2018年10月08日

◎「若者」シノドス、10月3〜28日にバチカンで

CJC18294=VN1003◎「若者」シノドス、10月3〜28日にバチカンで

 【CJC】教皇フランシスコは10月3日、バチカン(ローマ教皇庁)で「若者、信仰そして召命の識別」をテーマとした「世界代表司教会議(シノドス)第15回通常総会」を、教皇と参加司教たちの共同司式のミサによって開会した。日程は28日まで。

 公営バチカン・ニュース(日本語電子版)は「若者」をテーマにしたシノドスの開会にあたり、同日午後、教皇は、バチカンのシノドスホールに集った司教らを前に、開会の挨拶を述べた。

 教皇は、代表の若者たちや、会場と中継でつながっている若者たち、また準備のために彼らの意見を聞かせてくれたすべての青少年に、お礼を述べた。

 そして、特に「人間的弱さや困難にもかかわらず、キリストの福音を証しし伝える、母・師・家・家族としての教会」に若者たちが所属し、「この世の嵐をくぐりながらも、人々の拠り所であり続ける教会という船」に若者たちがつかまっていることに、感謝を表明した。

 教皇はこのシノドスの体験を、「分かち合いの時」とし、すべての人が勇気と率直さをもって、自由・真理・愛ある対話を行うようにと招くと同時に、率直に話す「勇気」には、耳を傾ける「謙虚」をもって対応しなければならないと指摘した。

 シノドスは、教会が識別を行うための一つの霊操であると教皇は述べ、それは信仰に深く根ざした内的な態度を要するものと話した。

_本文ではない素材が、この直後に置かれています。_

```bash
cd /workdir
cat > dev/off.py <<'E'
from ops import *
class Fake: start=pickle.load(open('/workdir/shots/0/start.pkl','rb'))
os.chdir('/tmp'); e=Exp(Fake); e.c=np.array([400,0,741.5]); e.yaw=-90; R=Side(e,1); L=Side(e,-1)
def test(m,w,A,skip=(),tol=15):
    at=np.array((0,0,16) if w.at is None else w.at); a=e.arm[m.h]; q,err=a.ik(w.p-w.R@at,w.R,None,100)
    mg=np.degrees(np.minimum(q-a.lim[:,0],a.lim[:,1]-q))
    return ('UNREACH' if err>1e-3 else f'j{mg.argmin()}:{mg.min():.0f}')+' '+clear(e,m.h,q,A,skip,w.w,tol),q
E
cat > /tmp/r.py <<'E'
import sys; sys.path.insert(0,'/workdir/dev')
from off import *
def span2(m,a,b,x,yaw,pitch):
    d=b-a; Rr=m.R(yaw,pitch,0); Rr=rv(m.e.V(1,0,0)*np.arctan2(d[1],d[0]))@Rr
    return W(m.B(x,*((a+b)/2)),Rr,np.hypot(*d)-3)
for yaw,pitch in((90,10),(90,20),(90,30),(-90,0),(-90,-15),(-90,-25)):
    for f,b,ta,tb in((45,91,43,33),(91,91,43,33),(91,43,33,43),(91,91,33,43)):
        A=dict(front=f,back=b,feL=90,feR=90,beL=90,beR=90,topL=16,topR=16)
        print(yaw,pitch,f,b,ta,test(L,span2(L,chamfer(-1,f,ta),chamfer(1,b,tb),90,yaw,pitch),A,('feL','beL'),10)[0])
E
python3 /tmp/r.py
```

 識別には時間と余裕が必要であるゆえ、シノドス会議では5回の発表・発言ごとに沈黙の時間を設け、耳を傾けた事柄を心の奥に注意深く受け取れるように配慮していると教皇は説明した。

 「わたしたちは『耳を傾け、歩む教会』のしるしである」と語る教皇は、シノドスを、普段、教会からそのオリジナリティーや意見を容易に受け入れてもらえない若者たちに、真摯に耳を傾けるチャンスと課題の時として示し、さらに、先入観や既成の概念から心を自由にすることが、耳を傾けることへの最初の一歩となると話した。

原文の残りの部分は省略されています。